Et pourquoi c’est seulement après les élections législatives et présidentielles que ce livre est publié ? Et pourquoi surtout sa sortie n’a été effectuée qu’à quelques jours de la mise en place du nouveau gouvernement ? A-t-il remué des plaies longtemps oubliées et qui semblaient être guéries, pardonné ou oublié ?

Dans son nouvel ouvrage intitulé : la détention arbitraire d’Alpha Condé, l’ancien ministre K² mentionne dans forme claire l’actuel premier ministre, Ibrahima Kassory Fofana et de Dr Sékou Koureissy Condé, à l’époque ministre de la Sécurité comme responsable de l’arrestation arbitraire de l’actuel locataire de sekoutoureyah.

D’après lui (l’auteur du livre), à la page 16-17 et 18 « le Président Conté avait longtemps décidé de l’arrestation du Professeur Condé, mais Alseny René Gomez n’a jamais voulu le faire directement », peut-on lire à la page 16 de l’œuvre. Et de poursuivre :

 

« A la nomination de Sékou Koureissy Condé comme ministre de la sécurité, celui-ci a décidé de s’acquitter de la tâche à laquelle le président Conté était fortement attaché. Ainsi, Le ministre Ibrahima Kassory Fofana, qui se considérait comme le dauphin, a convaincu Conté que Sékou Koureissy Condé s’engageait à le faire. Dès la nomination de ce dernier, une vaste campagne de désinformation fut minutieusement orchestrée »

Avant de poursuivre à la page 18 en ceci :
« A sa prise de fonctions, Koureissy Condé a affirmé qu’il était capable d’arrêter le Professeur Condé.
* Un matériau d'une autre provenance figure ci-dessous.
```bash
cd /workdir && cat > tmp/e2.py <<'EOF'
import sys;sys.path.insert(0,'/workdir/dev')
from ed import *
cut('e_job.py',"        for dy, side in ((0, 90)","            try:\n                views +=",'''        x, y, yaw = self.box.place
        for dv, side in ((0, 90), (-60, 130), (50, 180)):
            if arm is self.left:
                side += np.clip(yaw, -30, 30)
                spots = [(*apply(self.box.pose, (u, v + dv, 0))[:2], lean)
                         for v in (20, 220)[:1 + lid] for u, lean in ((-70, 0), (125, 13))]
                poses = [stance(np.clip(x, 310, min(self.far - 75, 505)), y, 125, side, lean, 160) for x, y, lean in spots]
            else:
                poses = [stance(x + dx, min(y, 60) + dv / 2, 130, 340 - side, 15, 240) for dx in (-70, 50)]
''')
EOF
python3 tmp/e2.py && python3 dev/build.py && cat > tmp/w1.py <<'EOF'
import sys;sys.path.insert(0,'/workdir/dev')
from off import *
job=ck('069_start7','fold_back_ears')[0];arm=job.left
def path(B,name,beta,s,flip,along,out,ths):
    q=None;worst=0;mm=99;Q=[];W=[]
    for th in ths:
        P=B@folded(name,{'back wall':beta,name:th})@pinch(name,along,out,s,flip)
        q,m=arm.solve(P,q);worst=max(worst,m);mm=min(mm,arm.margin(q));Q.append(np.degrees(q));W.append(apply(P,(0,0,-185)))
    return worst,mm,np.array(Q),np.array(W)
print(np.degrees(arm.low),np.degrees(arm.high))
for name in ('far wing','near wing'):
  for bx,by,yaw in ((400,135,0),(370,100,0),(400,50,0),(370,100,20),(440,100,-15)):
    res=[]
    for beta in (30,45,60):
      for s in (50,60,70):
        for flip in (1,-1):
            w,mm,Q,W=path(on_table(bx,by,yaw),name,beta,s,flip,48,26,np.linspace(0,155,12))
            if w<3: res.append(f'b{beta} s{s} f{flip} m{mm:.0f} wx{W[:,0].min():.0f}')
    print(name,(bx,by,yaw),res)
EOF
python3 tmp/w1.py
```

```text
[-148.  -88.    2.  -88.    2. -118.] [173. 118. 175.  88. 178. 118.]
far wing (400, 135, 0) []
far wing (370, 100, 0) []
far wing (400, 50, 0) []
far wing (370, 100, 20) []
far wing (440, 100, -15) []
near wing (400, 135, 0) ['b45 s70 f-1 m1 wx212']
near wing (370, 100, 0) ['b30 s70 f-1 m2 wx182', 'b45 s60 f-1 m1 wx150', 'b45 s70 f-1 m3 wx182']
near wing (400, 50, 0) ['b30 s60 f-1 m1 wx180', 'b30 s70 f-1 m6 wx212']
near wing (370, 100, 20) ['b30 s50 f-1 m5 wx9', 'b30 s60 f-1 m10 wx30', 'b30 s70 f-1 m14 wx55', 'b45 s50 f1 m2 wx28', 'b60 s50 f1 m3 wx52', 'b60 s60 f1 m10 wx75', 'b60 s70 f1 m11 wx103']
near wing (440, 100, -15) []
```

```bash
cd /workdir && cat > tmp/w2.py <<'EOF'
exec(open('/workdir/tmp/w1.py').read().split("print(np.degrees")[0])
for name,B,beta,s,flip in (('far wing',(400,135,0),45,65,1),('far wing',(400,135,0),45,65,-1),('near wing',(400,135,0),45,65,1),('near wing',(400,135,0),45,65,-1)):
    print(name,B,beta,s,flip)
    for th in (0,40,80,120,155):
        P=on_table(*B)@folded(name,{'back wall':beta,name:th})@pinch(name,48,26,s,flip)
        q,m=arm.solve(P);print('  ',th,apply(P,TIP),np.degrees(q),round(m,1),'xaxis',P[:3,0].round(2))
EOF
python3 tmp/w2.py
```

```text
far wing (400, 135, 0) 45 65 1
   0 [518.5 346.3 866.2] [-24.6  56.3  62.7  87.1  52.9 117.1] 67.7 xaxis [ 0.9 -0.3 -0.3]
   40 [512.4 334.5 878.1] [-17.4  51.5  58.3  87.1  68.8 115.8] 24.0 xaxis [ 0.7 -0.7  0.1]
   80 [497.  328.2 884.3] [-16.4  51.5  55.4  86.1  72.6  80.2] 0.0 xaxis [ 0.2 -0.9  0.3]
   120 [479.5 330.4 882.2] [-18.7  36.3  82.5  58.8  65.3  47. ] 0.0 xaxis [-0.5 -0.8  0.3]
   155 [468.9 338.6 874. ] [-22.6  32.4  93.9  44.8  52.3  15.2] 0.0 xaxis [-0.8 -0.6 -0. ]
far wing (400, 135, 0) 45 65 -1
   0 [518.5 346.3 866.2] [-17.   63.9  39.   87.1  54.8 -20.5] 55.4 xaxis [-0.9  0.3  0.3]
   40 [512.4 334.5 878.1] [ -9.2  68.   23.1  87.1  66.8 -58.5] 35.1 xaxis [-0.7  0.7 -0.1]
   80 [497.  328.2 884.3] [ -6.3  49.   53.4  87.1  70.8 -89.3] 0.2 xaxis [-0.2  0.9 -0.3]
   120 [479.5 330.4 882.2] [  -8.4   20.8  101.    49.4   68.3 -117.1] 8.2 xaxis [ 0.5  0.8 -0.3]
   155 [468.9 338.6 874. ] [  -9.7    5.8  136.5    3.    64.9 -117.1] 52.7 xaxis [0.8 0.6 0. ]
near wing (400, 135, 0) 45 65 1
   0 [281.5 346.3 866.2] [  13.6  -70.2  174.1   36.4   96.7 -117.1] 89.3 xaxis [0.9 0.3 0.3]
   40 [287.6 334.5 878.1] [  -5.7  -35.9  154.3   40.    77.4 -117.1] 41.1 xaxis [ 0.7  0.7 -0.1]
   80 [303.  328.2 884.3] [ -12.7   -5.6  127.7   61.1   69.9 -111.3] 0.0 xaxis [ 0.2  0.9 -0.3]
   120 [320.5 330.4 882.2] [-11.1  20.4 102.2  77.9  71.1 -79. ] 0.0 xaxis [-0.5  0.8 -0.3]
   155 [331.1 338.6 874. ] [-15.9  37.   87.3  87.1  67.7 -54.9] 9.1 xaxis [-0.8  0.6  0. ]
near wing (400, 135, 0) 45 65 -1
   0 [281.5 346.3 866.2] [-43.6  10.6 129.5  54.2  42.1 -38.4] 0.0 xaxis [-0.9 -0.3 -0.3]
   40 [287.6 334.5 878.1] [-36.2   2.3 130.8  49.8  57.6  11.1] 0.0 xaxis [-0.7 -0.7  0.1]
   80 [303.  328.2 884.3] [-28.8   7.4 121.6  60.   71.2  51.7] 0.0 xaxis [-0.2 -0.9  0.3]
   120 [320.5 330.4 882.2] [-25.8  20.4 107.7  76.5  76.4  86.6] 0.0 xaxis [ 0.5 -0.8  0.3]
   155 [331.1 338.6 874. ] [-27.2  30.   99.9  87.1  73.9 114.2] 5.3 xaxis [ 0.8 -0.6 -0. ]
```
Il a ajouté que ce qu’Alseny René Gomez n’a pas pu faire, lui il pouvait le faire… Il se rendit à Kouroussa (le 14 décembre 1998) pour y annoncer que le Professeur Condé serait arrêté. Il en fut de même à la veille de son voyage à Boké, au point que beaucoup de ses compagnons demandèrent l’annulation de cette étape ; ce qu’il refusa bien sûr », rapporte t’il à la page 23.

Des révélations non des moindres. À l’école croire, « Le ministre de la Sécurité Sékou Koureissy Condé et son mentor Ibrahima Kassory Fofana étaient les plus acharnés…Kassory Fofana avait fait une OPA (offre publique d’achat) sur l’État et l’Administration. Il avait tissé une véritable toile d’araignée sur l’appareil d’État. Pour lui, le Professeur Condé restait le seul obstacle à ses ambitions ». 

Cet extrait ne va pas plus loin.